Für die Integration einer Lösung zur Real-Time-Visibility von Lieferketten, die exakte ETAs abbildet, bietet sich eine Cloud-Plattform an. Mit offenen APIs ausgestattet, stellt die Integration in andere Systeme, wie ein WMS, ein TMS oder ein YMS keinen großen Aufwand mehr dar. Eine Cloud-Plattform für Supply-Chain-Transparenz kann nicht nur an andere Cloud-Plattformen anbinden, sondern auch an on-premises-Lösungen. Sollten diese ihr End-of-Life erreicht haben und durch eine Cloud-Lösung ersetzt werden, ist der initiale Integrationsaufwand überschaubar. Wer eine transparente Lieferkette haben möchte, setzt also auf die Cloud und macht somit seine Logistik zukunftssicher und stellt das Zusammenspiel zwischen Produktion und Logistik auf ein langlebiges Fundament.

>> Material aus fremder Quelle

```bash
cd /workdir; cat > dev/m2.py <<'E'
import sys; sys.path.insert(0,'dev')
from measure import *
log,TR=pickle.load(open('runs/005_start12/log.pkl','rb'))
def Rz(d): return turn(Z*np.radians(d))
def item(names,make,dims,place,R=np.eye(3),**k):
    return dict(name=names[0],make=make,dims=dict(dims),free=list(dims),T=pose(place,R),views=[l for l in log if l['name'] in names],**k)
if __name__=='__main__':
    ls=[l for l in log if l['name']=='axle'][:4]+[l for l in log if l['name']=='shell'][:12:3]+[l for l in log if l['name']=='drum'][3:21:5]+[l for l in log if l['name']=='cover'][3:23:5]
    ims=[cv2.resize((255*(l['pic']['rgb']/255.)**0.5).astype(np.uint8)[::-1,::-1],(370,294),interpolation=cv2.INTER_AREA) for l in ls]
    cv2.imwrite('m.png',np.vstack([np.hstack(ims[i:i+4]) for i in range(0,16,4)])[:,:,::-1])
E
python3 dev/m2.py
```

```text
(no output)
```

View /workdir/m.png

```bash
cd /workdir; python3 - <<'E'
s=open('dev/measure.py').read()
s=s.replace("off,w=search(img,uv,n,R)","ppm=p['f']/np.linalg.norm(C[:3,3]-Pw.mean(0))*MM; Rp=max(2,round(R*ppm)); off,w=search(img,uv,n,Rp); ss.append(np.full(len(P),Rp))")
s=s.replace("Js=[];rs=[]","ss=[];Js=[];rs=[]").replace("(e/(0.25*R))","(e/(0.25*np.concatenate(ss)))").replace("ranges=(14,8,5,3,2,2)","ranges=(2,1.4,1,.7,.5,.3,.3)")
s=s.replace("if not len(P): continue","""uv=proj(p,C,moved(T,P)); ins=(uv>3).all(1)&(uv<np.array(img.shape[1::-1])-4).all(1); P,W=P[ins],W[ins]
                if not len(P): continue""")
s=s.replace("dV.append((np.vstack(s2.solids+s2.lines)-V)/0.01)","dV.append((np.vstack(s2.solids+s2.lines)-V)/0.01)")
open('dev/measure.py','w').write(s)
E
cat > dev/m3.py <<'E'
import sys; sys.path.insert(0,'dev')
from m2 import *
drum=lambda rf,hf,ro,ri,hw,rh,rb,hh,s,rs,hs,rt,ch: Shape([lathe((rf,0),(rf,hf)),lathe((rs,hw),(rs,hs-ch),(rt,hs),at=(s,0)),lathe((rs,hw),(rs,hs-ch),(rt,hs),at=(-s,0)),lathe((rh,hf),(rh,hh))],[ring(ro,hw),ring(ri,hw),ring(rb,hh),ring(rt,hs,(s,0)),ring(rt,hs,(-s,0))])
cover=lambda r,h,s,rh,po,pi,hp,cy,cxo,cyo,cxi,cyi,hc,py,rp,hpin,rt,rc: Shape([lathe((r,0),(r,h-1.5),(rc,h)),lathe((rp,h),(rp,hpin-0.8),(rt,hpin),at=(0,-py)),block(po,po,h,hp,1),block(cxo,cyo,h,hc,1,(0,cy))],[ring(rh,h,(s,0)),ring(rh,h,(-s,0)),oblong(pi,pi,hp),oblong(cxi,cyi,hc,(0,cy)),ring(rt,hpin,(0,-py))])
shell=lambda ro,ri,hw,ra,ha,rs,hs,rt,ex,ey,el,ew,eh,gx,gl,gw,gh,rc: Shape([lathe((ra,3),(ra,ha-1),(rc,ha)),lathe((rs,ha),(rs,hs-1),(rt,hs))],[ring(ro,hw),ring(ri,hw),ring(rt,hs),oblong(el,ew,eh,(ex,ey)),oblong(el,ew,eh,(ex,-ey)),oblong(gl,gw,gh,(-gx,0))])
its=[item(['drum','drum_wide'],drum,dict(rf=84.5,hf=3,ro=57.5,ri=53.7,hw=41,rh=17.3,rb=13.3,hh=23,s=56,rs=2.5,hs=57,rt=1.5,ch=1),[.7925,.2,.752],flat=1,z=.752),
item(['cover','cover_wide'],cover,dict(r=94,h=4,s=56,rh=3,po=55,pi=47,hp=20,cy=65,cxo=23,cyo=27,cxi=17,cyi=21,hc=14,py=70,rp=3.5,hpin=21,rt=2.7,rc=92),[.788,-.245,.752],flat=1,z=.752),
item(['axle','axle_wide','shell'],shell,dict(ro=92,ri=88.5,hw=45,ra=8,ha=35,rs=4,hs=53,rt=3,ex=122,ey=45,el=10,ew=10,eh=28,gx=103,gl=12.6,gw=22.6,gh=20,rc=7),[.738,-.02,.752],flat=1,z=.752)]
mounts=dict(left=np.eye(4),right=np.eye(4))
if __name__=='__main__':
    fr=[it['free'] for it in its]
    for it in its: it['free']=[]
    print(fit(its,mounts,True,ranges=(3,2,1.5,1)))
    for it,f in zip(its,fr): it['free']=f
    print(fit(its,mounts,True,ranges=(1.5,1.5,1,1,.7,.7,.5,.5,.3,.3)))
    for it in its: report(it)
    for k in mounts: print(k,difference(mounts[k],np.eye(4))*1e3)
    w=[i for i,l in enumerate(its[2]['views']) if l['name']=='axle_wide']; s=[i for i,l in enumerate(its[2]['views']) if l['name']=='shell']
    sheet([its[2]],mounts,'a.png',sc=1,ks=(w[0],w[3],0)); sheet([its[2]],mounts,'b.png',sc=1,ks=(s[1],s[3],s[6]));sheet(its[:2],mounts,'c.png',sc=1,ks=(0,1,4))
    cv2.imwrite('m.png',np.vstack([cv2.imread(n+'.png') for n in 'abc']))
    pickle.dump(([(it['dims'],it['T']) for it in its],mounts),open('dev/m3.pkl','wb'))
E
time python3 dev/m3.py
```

Resilienz durch Transparenz
Transparenz über die eigene Supply Chain ist also die Basis für eine erhöhte Resilienz. Das Wissen über die Pünktlichkeit einer Lieferung erlaubt es, den Personaleinsatz intelligent zu planen, Produktionsprozesse spontan anzupassen und letztlich Prozesskosten zu optimieren. Im Umkehrschluss bedeutet das: Mangelnde Transparenz ist ein Risiko für produzierende Unternehmen, was auch die Unternehmensberatung McKinsey bestätigt. Logistik 4.0, die Vernetzung von Produktion und Logistik benötigt ein hohes Maß an Transparenz und Verlässlichkeit. Wenn dies gegeben ist, profitieren Unternehmen von schlankeren Prozessen, niedrigeren Betriebskosten und erhöhter Kundenzufriedenheit.